We never used to deny people opportunities to learn about things and enjoy them for their own sake, just because they had some small potential for abuse. I remember being inspired at around the age of 14 by a public presentation at a local university, explaining how fireworks were made. I went along with my dad - a scientist himself by trade - and he found it interesting as well. I went on to study chemistry for several years.

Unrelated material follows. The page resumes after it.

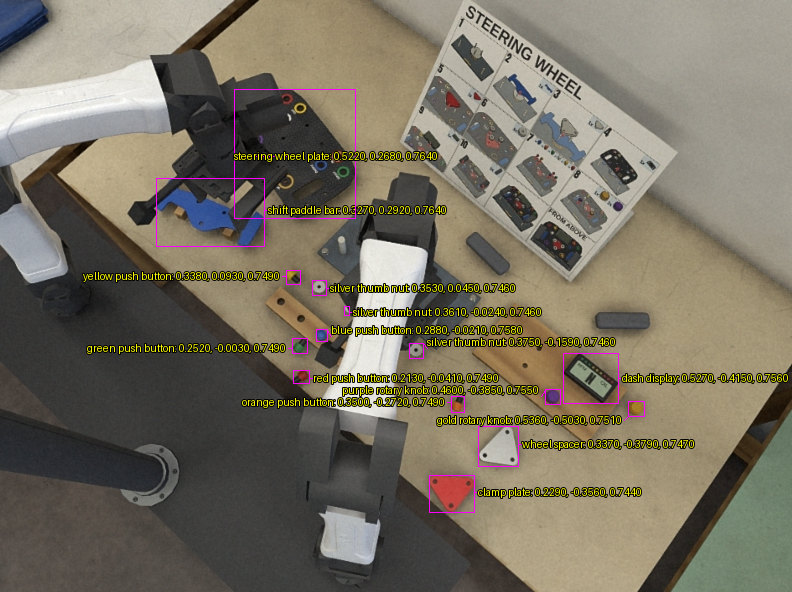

But today, that sort of thing is probably frowned upon. I drive a car that can go very fast, so obviously I'm a dangerous driver and need five speed cameras to check up on me on the way to work. (And yet friends who ride with me often describe me as one of the safest drivers they know, and I've never been so much as pulled over by a police car in over a decade of driving.) I've spent much of my life studying various martial arts, and lost count of how many ways I know to seriously injure or kill someone, so perhaps I should go register myself as a lethal weapon. (And yet the last involvement I had with a mugging was giving first aid to the victim afterwards - something I'm also trained to do.) Post-Dunblane, a friend of mine who used to shoot for sport had to give up his Olympic-style pistols and his hobby. (And yet, he never fired a gun outside a supervised range in his life, while gun crime in general has gone up since the ban.) You get the idea.
What happened to everyone having freedoms and taking personal responsibility for exercising them in an ethical way? I'm not sure whether it's big brother, the nanny state, or some bastard child of both, but whatever it is, I liked society better the old way.
If you disagree, post your argument. (-1, Overrated) isn't your personal censorship tool for views you don't like.
I am acquainted with a couple of people who live in rural areas and grow orchids in their basements under lights. This is actually a pretty common practice for hobbyists and professional growers, as basements provide a nice, controlled environment and they are often humid. Apparently, the police have showed up at their homes on more than one occasion because someone in town noticed their basement lights are on nearly 24 hours a day and that they have a huge number of plants down there. Apparently, growing high quality blooming plants to exhibit at shows sponsored by your local garden club is now a suspicious activity, while sneaking around in the bushes and peeping into your neighbor's windows at night is okay.
If you grow orchids from seeds, you need to have a laboratory setup because the seeds are microscopic and difficult to propagate. You need stuff like an autoclave to sterilize your tools and agar as a growing medium. Sales of some of the tools you need, like flasks in which to start the seedlings, are being restricted now according to the article. I know other people, myself included, who grow orchids in semi-hydroponic media. All perfectly innocent and harmless uses of these materials. I worry that thanks to people who grow other, less innocent plants using these methods, gardening and having houseplants are soon going to be considered criminal activities.